The process begins again, with a revised sequence of instructions. But the computer spreads the peanut butter on the table because the algorithm did not specify to spread it on the bread. Whoops and hollers everywhere: Computer science can be fun! All students are engaged.
So begins an early lesson in Exploring Computer Science (ECS), an introductory high school computer science course supported by the National Science Foundation. ECS's mission is to demystify computer science by introducing students to the fundamental concepts of the field. Students learn about human-computer interaction, problem solving, web design, programming, data analysis and computing, and robotics. Throughout all units, students learn to use computing skills in ways that are meaningful for themselves and their communities.

An Equity Imperative

Computer science is generally identified with a narrow stratum of our student population, but all students today need to learn about it because computers are changing how we communicate, innovate, work, play, and think—regardless of career choice. Computer science relies on problem solving and computational practices that are important for everyone. These include using abstractions; automating; creating algorithms; collecting and analyzing data; implementing, testing, and debugging designs; and engaging in creative, critical, and innovative thinking.
Despite its growing importance, computer science is on the sidelines in our schools. The primary college-preparatory course is Advanced Placement (AP) Computer Science, which focuses on programming and fails to attract many students. Computer science is rarely part of the academic core. Further, only a handful of states offer a computer science teacher preparation program that leads to certification.
Computer science is a subject that many students (and adults!) find intimidating. It is stereotypically associated with super-smart, geeky, white or Asian males, many of whom benefited from having resources at home to foster their interest. The statistics of who is (and is not) studying computer science reveal the depth of the problem.
For example, 53 percent of K–12 public school students in California schools are Latino; yet only 8 percent of the nearly 5,000 California students taking the AP Computer Science exam last year were Latino. Six percent of California students are black, but only 1 percent of students taking the exam were black. And only 22 percent of exam takers were female (California Department of Education, 2012; College Board, 2013).
The good news is that a growing number of school districts are working to bring computer science into schools.
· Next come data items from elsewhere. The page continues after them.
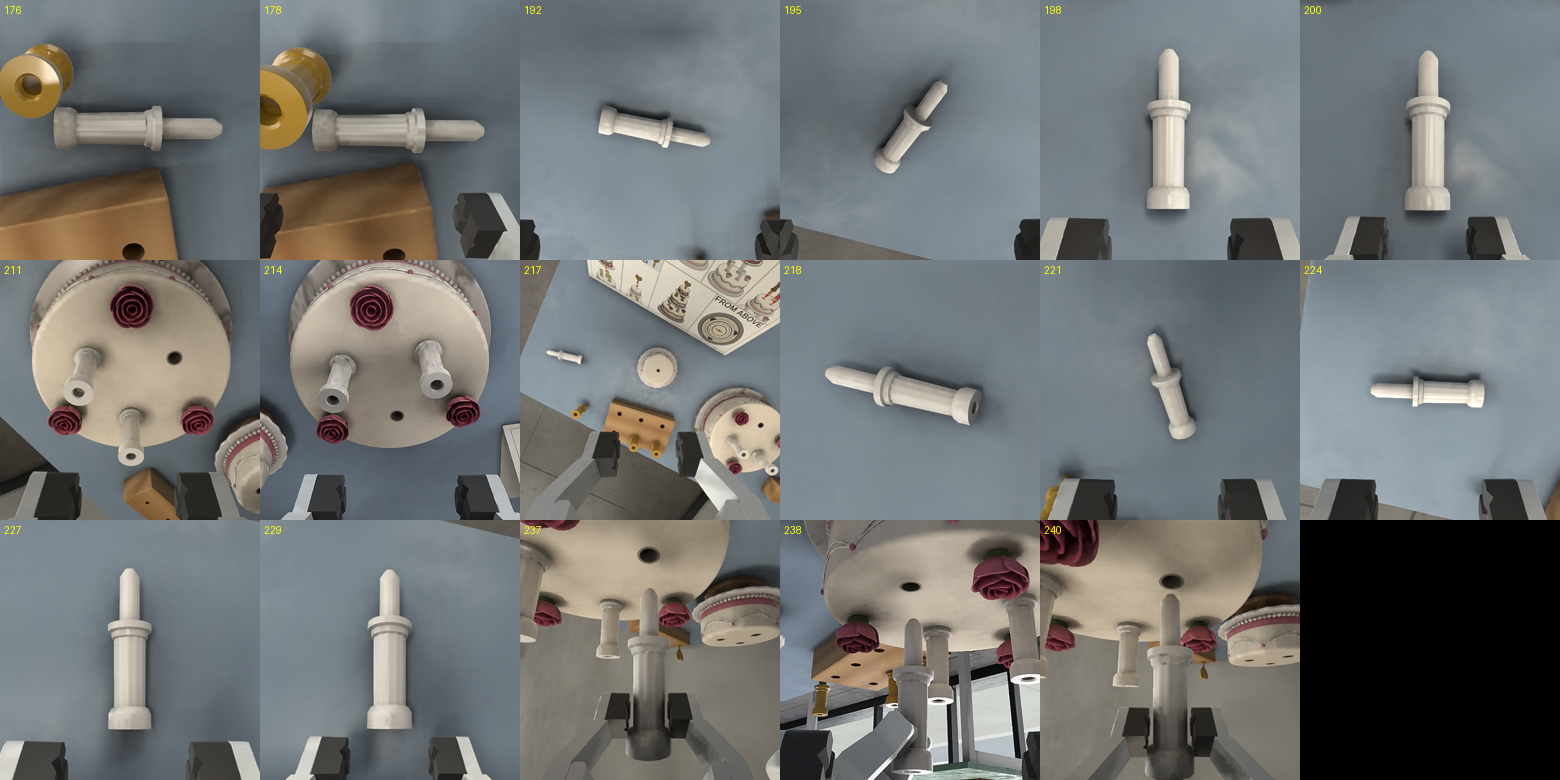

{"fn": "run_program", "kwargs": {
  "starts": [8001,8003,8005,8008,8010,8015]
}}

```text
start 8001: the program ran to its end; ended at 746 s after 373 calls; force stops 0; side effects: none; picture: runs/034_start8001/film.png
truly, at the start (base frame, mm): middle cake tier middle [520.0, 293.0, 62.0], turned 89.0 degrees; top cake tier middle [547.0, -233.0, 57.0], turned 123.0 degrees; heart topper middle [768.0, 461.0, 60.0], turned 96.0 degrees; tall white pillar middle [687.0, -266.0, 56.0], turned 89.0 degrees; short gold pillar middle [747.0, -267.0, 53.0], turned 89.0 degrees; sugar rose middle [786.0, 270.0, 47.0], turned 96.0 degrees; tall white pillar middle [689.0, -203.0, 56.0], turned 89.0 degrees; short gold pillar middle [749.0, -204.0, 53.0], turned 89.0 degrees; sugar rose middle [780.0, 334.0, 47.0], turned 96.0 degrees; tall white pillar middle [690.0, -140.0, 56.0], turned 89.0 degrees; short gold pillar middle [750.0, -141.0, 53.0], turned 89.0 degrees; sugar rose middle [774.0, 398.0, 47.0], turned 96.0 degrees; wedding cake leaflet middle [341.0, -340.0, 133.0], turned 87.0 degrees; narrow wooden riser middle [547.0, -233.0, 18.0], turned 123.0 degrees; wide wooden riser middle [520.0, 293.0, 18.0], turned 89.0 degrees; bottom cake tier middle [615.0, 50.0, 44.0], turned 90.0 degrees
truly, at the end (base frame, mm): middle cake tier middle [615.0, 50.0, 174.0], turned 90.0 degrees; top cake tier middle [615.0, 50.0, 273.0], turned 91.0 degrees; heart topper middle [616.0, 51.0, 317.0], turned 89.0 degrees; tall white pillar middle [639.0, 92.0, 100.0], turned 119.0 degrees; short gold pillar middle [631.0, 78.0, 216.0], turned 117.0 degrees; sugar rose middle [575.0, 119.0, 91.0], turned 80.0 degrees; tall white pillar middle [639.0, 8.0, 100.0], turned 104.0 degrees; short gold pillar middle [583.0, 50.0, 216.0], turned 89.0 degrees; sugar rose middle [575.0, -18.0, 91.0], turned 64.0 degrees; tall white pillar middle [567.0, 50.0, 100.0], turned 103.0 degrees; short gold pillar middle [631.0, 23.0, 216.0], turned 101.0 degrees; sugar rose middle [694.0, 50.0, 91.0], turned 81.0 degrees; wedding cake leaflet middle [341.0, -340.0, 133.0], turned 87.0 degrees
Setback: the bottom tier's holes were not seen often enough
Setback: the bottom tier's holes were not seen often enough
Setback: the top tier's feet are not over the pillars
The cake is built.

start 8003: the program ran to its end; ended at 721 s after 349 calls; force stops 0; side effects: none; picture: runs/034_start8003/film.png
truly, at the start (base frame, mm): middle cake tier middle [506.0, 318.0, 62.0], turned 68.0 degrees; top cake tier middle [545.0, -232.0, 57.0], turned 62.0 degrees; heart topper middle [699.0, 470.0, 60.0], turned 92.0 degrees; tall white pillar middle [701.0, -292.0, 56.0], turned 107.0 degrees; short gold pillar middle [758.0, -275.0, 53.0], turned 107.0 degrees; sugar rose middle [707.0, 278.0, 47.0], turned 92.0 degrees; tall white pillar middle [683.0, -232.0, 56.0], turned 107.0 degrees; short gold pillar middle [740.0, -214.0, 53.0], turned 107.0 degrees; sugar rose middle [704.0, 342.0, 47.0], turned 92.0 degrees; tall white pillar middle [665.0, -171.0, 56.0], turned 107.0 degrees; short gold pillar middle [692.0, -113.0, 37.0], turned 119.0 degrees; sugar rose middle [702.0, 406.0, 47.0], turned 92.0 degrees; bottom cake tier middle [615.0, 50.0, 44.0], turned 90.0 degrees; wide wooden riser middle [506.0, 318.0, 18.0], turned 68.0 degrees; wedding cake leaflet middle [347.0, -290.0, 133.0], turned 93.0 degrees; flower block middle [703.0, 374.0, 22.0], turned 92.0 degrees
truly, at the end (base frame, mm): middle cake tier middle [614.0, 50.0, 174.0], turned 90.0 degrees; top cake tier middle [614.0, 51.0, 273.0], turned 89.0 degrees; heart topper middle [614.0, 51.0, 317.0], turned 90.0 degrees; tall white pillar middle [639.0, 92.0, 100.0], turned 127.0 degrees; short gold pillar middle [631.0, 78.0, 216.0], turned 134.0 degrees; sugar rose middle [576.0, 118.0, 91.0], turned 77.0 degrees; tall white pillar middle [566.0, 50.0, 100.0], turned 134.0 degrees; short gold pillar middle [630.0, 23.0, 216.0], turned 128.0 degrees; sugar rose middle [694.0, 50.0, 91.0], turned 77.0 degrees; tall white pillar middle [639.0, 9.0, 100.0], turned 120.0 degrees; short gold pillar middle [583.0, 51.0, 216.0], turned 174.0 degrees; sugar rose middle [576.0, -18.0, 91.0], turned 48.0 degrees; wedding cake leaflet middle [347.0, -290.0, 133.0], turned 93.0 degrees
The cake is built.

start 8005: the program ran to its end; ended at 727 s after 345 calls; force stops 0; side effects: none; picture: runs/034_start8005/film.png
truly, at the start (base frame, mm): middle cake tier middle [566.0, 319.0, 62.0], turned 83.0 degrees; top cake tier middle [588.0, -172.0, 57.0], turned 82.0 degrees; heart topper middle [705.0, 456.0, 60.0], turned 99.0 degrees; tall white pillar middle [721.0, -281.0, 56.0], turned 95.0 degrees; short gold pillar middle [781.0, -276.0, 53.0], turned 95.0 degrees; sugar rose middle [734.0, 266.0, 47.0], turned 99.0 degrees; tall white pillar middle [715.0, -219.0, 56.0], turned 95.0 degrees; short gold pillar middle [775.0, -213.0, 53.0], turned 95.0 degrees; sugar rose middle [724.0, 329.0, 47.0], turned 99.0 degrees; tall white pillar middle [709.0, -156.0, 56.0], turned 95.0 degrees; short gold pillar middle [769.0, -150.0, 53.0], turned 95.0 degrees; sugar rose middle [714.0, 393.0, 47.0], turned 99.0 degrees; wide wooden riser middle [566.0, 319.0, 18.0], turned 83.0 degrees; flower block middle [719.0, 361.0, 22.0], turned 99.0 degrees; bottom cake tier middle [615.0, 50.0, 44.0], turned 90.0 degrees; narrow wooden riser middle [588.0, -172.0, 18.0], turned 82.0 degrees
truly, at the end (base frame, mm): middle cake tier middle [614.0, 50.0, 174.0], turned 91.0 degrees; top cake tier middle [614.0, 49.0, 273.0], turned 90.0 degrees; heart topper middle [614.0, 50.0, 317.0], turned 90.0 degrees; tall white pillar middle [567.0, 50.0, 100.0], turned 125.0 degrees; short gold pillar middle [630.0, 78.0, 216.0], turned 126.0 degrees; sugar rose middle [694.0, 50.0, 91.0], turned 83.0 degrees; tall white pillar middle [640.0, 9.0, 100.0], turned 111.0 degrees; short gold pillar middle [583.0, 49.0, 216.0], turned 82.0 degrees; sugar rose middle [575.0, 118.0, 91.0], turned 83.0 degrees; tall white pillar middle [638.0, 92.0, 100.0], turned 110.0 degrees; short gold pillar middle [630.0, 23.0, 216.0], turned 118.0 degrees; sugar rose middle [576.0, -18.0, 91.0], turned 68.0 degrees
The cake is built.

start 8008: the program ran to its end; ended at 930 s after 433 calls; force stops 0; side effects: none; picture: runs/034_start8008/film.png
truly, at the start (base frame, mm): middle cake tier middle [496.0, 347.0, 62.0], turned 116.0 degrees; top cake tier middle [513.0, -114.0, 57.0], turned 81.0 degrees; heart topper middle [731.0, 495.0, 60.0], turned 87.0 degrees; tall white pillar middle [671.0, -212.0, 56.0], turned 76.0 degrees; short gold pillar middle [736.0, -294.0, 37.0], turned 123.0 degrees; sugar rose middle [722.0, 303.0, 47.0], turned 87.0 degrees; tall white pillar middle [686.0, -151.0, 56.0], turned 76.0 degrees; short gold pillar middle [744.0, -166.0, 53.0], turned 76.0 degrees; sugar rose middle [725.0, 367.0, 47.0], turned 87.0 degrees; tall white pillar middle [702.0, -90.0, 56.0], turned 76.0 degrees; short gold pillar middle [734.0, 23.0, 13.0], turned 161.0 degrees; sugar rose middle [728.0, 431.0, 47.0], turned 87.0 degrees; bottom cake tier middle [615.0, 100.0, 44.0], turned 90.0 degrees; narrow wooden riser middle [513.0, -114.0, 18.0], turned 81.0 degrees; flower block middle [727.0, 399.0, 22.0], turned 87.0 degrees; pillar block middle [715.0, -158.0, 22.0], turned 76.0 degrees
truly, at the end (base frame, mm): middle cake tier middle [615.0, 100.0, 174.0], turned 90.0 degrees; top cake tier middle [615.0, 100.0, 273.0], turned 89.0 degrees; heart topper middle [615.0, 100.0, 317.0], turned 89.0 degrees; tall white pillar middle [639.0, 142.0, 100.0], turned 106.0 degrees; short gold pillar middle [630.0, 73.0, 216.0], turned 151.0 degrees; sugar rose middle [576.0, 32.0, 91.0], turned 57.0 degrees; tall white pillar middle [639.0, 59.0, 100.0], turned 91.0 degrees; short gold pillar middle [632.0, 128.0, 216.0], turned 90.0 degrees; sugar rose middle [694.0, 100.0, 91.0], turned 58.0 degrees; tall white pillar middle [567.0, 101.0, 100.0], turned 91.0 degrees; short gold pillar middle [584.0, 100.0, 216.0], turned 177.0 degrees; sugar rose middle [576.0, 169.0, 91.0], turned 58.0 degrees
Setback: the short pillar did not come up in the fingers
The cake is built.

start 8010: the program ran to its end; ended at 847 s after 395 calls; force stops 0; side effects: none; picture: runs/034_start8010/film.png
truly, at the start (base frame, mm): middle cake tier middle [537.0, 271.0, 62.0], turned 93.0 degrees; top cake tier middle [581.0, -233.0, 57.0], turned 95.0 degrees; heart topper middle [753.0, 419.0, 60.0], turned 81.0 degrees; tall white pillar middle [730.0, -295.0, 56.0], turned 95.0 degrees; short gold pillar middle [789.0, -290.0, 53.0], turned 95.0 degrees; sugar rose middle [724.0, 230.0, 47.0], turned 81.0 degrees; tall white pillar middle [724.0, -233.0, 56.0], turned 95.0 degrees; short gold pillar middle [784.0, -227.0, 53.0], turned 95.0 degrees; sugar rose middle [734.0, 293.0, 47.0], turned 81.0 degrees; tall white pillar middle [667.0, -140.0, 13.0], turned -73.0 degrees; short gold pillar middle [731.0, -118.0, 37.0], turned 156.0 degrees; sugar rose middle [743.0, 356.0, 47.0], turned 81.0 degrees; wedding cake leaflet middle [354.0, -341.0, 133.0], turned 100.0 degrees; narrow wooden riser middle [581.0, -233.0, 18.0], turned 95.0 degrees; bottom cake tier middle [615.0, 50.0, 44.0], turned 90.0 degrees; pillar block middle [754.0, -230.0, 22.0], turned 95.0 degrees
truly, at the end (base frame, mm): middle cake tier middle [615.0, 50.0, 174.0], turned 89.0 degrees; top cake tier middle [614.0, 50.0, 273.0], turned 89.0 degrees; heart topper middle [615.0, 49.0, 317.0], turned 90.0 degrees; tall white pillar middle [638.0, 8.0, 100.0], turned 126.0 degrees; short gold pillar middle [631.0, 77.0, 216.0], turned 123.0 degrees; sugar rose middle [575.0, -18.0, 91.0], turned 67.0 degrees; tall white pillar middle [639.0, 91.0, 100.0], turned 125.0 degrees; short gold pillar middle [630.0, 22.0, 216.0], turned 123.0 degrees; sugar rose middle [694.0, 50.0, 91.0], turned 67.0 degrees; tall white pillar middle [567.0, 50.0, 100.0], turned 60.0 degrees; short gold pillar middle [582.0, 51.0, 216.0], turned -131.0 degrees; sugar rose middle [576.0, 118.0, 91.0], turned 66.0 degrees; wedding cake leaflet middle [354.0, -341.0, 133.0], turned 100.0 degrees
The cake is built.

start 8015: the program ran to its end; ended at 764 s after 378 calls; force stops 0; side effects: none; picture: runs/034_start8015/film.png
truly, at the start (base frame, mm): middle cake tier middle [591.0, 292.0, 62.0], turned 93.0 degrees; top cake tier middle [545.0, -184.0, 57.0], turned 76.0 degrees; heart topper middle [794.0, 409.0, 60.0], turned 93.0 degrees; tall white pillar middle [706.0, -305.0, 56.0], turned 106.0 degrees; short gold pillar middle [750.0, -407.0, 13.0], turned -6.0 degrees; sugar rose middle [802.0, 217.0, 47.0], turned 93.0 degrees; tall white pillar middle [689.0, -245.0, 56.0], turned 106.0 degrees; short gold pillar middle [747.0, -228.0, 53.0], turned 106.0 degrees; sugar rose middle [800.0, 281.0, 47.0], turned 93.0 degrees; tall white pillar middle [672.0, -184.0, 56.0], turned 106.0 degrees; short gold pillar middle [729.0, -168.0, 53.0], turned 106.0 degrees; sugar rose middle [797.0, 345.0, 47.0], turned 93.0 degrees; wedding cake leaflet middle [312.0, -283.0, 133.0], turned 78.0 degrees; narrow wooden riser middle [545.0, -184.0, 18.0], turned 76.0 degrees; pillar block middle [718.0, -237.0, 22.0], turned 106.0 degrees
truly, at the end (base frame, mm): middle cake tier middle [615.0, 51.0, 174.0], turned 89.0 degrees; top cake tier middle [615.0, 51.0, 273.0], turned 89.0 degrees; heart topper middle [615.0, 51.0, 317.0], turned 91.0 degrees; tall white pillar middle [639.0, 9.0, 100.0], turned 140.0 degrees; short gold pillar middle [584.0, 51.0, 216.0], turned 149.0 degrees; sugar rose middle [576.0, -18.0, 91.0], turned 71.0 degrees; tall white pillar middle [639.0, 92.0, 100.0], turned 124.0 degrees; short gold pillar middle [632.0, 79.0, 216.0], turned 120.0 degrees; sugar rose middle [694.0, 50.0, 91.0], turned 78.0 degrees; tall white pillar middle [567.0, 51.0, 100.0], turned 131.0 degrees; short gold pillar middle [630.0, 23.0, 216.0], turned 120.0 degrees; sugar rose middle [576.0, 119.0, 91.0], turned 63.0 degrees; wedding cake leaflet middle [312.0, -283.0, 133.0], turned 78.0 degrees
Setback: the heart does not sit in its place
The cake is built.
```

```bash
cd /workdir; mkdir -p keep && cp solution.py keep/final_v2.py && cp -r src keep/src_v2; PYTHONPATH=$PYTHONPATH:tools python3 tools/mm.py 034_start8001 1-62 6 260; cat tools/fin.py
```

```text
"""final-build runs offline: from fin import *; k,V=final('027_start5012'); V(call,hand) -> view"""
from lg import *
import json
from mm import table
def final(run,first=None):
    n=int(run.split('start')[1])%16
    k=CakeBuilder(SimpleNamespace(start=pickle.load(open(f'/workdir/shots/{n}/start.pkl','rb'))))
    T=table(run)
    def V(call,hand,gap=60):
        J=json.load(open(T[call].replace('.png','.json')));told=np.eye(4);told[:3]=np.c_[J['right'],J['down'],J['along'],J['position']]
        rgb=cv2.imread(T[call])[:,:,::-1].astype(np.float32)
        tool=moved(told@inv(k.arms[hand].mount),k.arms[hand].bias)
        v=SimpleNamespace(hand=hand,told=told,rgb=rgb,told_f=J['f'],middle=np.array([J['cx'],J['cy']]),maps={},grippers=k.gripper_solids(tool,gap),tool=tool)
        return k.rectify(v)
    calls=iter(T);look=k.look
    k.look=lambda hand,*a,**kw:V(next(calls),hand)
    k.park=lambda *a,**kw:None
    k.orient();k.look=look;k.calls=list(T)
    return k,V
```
Exploring Computer Science was first developed in 2008 in partnership with Los Angeles Unified School District as a response to research detailed in Stuck in the Shallow End: Education, Race, and Computing (Margolis, Estrella, Goode, Holme, & Nao, 2008). Research conducted in Los Angeles high schools found that schools with high numbers of low-income students of color were offering courses labeled as computer science that included little more than keyboarding and other rudimentary skills. To address this issue and broaden participation in computing, the ECS curriculum was written as an introductory computer science course designed to engage all students in the subject.

Making Computing Relevant

Exploring Computer Science departs substantially from traditional computer science classes focused on programming in which a student predominantly works alone at a computer. Instead, the ECS curriculum is structured around collaborative inquiry practices through which students together explore, design investigations, think critically, test solutions, and solve real problems. ECS classrooms are noisy and active places that encourage exploration, autonomy, persistence, risk taking, and creativity by insisting that there are multiple solutions to a problem and giving students opportunities to seek those solutions for themselves. Sometimes, student work doesn't even require a computer, such as when students learn to think like programmers by writing instructions for making peanut butter and jelly sandwiches.
For traditionally underrepresented students, engagement and learning are deepened when computer science practices are presented in meaningful ways that blend students' social worlds with the world of science (Barton & Tan, 2010). Consider these activities that draw on students' local and cultural knowledge:
  • In the first ECS unit on human-computer interaction, students learn about Internet searching by conducting scavenger hunts for data about the demographics, income level, cultural assets, people, and educational opportunities in their communities.
  • In the problem-solving unit, students work with Ron Eglash's <LINK URL="http://csdt.rpi.edu">http://csdt.rpi.eduCulturally Situated Design Tools</LINK>, software that helps students see the mathematical and computing principles behind cultural artifacts. In one example, students learn about the history of cornrow braiding and how cornrow designs involve transformational geometry.
  • In the web design unit, students learn to use HTML and CSS (cascading style sheets) to create websites on any topic of their choosing, such as an ethical dilemma, their family tree, a possible future career, or worldwide or community problems.
  • In the introduction to programming unit, students use the Scratch programming language to create a game or an animated story about an issue of concern.
  • In the data analysis and computing unit, students collect and combine data about their snacking behavior and learn to analyze the information and compare it with large data sources.
  • In the robotics unit, students program robots to move through mazes or dance to students' favorite songs.
Each unit concludes with a project that connects students' worlds to computer science concepts. For example, in the problem-solving unit, students might connect their knowledge of problem solving, data collection, and minimum spanning trees (subgraphs that connect points on a larger graph) to create the shortest and least expensive route for showing tourists their favorite places in their neighborhood.

Preparing Teachers

In addition to a curriculum, the ECS program includes a professional development program for teachers. It's not easy for teachers to transition from content delivery methods of teaching to inquiry-based instruction. Professional development that builds and supports an ongoing teacher learning community is key. The ECS professional development program spans two years with a combination of two summer weeklong institutes and quarterly Saturday workshops, as well as in-classroom coaching, informal teacher meetings, classroom visits, conferences, and more.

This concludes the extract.